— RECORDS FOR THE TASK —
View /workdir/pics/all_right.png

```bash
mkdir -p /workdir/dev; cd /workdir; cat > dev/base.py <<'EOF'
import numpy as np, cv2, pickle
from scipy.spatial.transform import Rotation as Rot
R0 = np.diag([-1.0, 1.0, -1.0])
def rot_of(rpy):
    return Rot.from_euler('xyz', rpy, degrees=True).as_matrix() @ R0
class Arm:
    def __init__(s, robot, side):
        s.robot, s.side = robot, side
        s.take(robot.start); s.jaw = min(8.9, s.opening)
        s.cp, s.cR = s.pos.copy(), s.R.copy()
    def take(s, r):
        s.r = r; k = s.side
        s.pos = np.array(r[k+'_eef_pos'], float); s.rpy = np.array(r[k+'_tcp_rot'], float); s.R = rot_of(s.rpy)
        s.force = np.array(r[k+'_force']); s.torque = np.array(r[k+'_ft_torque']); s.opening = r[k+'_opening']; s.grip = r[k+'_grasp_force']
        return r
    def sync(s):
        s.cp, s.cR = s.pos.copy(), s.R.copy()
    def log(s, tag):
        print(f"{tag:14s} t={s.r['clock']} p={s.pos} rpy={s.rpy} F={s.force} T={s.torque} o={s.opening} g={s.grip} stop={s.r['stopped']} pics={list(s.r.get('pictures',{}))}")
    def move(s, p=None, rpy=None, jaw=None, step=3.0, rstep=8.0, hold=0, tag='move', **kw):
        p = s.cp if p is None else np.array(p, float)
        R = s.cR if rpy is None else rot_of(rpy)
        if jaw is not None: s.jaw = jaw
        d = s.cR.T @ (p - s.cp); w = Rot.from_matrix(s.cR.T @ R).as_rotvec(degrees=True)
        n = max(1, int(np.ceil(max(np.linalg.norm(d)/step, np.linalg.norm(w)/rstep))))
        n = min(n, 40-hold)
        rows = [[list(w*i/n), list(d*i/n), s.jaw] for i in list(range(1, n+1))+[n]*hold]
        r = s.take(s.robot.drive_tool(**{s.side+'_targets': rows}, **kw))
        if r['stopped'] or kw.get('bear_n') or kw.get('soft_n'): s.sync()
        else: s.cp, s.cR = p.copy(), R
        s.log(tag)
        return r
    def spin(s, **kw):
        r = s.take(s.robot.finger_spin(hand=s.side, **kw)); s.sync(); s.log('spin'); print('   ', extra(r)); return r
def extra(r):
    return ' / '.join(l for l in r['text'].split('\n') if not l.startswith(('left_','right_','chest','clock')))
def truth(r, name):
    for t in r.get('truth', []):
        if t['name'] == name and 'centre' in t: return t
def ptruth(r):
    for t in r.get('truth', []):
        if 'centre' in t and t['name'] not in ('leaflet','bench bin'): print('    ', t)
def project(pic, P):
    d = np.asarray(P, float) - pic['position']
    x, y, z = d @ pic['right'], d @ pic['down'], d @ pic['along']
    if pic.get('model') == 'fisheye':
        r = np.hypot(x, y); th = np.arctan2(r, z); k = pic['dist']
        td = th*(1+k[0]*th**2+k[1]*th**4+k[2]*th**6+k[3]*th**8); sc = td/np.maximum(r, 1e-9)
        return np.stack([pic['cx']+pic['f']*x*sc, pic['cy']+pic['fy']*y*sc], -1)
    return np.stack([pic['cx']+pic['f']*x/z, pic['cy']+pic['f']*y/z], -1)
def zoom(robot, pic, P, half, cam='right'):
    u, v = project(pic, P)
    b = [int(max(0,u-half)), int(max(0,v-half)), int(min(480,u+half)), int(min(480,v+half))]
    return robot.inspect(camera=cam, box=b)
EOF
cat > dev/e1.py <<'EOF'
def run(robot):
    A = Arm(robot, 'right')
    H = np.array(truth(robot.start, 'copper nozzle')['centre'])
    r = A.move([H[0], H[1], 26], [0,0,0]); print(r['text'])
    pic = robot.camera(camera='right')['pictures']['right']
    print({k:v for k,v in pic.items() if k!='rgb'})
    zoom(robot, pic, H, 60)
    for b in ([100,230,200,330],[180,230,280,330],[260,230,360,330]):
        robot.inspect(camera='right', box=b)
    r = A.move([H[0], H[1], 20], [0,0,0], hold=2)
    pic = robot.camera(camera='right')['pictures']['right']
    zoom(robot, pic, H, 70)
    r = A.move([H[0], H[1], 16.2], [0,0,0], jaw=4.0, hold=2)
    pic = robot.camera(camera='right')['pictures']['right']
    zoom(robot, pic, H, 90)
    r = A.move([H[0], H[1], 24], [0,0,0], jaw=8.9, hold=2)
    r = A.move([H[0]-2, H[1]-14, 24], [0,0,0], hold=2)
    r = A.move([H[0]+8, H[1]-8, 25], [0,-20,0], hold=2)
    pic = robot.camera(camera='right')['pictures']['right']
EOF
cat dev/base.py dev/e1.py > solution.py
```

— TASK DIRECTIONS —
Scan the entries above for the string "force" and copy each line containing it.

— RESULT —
        s.force = np.array(r[k+'_force']); s.torque = np.array(r[k+'_ft_torque']); s.opening = r[k+'_opening']; s.grip = r[k+'_grasp_force']
        print(f"{tag:14s} t={s.r['clock']} p={s.pos} rpy={s.rpy} F={s.force} T={s.torque} o={s.opening} g={s.grip} stop={s.r['stopped']} pics={list(s.r.get('pictures',{}))}")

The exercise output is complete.